Training on a New Mixed-Reality Simulator Improves Systematic Prostate Biopsy Accuracy

Prostate cancer is the second most common cancer in men. Diagnosing it, however, can be more difficult than its frequency might suggest. “When a patient presents with suspicion of cancer, such as a high PSA (prostate-specific antigen) level and a positive digital rectal examination, a prostate biopsy may be requested,” said Samsun (Sem) Lampotang, Ph.D., professor of anesthesiology and urology. Sampling prostate cancer via biopsy can be a challenging procedure that relies on a practitioner’s skill and training. As director of the Center for Safety, Simulation & Advanced Learning Technologies (CSSALT), Lampotang recently contributed to the creation of a new mixed-reality simulator that helps train practitioners’ accuracy in performing prostate biopsies.

Prostate biopsy simulator

Systematic prostate biopsies involve taking a number (e.g., 12) of small tissue samples called cores and evenly distributing them in the prostate gland. If the cores are unevenly distributed, some areas of the prostate may not be sampled. “To diagnose the cancer during the pathology exam, the biopsy needle needs to sample the cancer,” said Lampotang. A false negative will occur if prostate cancer is present in regions that are not sampled. Studies report false negative rates of up to 47%.

To address this gap, a new mixed-reality prostate biopsy simulator has been developed to improve procedural accuracy. The simulator enables practitioners to practice and improve their accuracy with freehand systematic prostate biopsies. The simulator was designed, built, and validated by CSSALT. Its efficacy has been documented in the paper “Development and Validation of a Mixed-Reality Simulator for Reducing Biopsy Core Deviation During Simulated Freehand Systematic Prostate Biopsy,” recently published ahead of print in Simulation in Healthcare.

Lampotang’s interest in improving the procedural accuracy of prostate biopsies began nearly a decade ago. “Nine or ten years ago I was talking with Li-Ming Su, the chair of the Department of Urology, and he mentioned a Johns Hopkins paper that indicated uneven biopsy core distribution in a sample of five experienced practitioners. That uneven core distribution was unexpected. This simulator helps to train users how to perform prostate biopsies accurately by providing an opportunity to practice, a 3D perspective visualization of the procedure, and immediate graphical and numerical feedback on accuracy in core placement.”

Urology resident using prostate biopsy simulator

The team developed a mixed-reality simulator that combines physical and virtual elements: a modular block with simulated anatomy, electromagnetically tracked transrectal ultrasound (TRUS) probe and biopsy needle that trainees can hold and steer, a 3D perspective display that acts as training wheels to help novice trainees visualize and guide the TRUS probe and biopsy needle, and audio prompts related to potential patient discomfort. CSSALT’s System of Modular, Mixed, and Augmented Reality Tracking Simulators (SMMARTS) software development kit was used in construction of the simulator.

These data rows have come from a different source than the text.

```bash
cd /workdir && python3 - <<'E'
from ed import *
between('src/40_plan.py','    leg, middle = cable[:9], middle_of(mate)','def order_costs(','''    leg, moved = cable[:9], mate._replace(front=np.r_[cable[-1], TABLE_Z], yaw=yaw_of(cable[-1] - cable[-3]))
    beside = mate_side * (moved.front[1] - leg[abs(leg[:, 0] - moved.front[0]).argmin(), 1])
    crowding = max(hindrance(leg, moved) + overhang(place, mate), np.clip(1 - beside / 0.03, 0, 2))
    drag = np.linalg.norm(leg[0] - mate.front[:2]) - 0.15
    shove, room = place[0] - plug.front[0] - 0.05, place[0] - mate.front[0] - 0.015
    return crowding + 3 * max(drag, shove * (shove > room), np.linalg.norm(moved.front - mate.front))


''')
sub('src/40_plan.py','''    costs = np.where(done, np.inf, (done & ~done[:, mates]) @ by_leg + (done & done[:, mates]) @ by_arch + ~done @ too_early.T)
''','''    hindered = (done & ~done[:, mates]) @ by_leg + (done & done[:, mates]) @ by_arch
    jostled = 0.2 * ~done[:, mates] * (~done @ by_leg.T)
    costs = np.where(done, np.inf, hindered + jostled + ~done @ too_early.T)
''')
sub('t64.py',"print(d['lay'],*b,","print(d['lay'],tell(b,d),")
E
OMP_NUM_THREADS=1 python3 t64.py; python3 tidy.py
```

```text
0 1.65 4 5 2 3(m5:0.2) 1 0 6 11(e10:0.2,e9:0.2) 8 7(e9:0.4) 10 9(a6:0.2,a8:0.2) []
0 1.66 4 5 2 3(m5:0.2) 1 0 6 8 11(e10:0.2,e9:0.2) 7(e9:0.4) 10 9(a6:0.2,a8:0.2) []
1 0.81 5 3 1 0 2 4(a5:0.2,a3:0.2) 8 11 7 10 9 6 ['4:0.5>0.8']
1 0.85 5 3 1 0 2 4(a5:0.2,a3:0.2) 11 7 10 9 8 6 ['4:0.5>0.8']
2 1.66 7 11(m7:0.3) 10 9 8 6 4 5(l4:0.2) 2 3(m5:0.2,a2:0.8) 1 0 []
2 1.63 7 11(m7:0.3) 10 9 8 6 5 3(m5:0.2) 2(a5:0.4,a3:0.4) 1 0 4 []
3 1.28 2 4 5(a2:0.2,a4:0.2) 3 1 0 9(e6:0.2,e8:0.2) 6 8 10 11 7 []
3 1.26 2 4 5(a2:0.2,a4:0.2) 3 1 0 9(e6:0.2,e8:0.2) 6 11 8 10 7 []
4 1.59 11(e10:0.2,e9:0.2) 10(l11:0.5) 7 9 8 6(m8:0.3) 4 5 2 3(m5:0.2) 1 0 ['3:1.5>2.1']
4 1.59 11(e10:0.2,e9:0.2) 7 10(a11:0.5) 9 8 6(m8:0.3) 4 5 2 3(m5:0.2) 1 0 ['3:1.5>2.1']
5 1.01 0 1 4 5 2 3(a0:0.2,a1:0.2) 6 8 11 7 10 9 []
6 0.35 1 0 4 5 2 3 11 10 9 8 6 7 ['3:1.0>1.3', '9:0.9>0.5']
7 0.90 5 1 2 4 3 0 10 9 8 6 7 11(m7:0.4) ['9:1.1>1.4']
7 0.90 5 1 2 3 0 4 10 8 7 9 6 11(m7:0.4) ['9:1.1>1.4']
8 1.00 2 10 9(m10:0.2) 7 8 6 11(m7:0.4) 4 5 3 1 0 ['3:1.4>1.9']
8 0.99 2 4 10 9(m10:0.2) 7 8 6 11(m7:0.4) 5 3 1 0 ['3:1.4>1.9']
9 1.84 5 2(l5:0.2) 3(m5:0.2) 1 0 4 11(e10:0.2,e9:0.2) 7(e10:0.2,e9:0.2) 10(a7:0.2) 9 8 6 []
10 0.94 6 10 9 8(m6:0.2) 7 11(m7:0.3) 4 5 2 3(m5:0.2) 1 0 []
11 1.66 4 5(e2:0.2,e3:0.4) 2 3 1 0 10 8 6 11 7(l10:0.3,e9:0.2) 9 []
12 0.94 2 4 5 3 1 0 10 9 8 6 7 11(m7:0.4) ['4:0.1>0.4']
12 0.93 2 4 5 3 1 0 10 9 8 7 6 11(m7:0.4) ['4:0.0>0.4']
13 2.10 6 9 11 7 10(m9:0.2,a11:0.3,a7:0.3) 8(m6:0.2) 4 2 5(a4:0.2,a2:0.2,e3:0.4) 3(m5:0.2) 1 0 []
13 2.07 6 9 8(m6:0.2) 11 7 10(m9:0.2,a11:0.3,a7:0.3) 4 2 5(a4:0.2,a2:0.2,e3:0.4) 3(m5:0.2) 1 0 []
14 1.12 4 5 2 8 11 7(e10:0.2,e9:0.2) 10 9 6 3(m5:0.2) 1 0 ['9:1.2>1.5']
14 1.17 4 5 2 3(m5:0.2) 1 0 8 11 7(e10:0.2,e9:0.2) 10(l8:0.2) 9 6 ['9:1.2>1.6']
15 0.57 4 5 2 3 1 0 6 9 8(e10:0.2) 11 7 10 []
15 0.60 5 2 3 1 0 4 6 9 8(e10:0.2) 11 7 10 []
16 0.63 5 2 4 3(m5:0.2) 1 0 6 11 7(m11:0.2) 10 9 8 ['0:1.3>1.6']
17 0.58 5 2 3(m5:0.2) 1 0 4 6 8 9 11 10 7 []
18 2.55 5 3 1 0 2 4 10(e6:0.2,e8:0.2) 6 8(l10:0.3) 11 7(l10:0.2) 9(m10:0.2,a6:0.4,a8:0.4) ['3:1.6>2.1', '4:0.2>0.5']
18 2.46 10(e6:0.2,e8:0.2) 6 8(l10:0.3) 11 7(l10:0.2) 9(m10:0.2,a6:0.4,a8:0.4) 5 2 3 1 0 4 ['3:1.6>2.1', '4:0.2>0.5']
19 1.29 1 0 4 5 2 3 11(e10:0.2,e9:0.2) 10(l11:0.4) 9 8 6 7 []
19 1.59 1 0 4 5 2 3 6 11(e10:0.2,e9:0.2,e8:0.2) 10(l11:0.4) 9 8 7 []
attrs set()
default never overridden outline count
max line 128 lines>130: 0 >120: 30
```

To evaluate the simulator’s efficacy, researchers conducted a study involving urologists with varying levels of expertise. Participants performed freehand systematic prostate biopsies on the mixed-reality simulator. The study measured the deviation of each biopsy core from its intended location. The results demonstrated a significant reduction in core deviation when comparing before and after training, indicating that distribution of cores was more even after training. The participants also reported high levels of satisfaction with the training experience and found the 3D visualization helpful for accurate core placement. This new training tool improves the accuracy of systematic prostate biopsies, potentially leading to improved prostate cancer diagnoses and treatment outcomes for patients.

The simulator is currently being used for mastery training of UF urology residents. You can view a video of it in action on CSSALT’s website.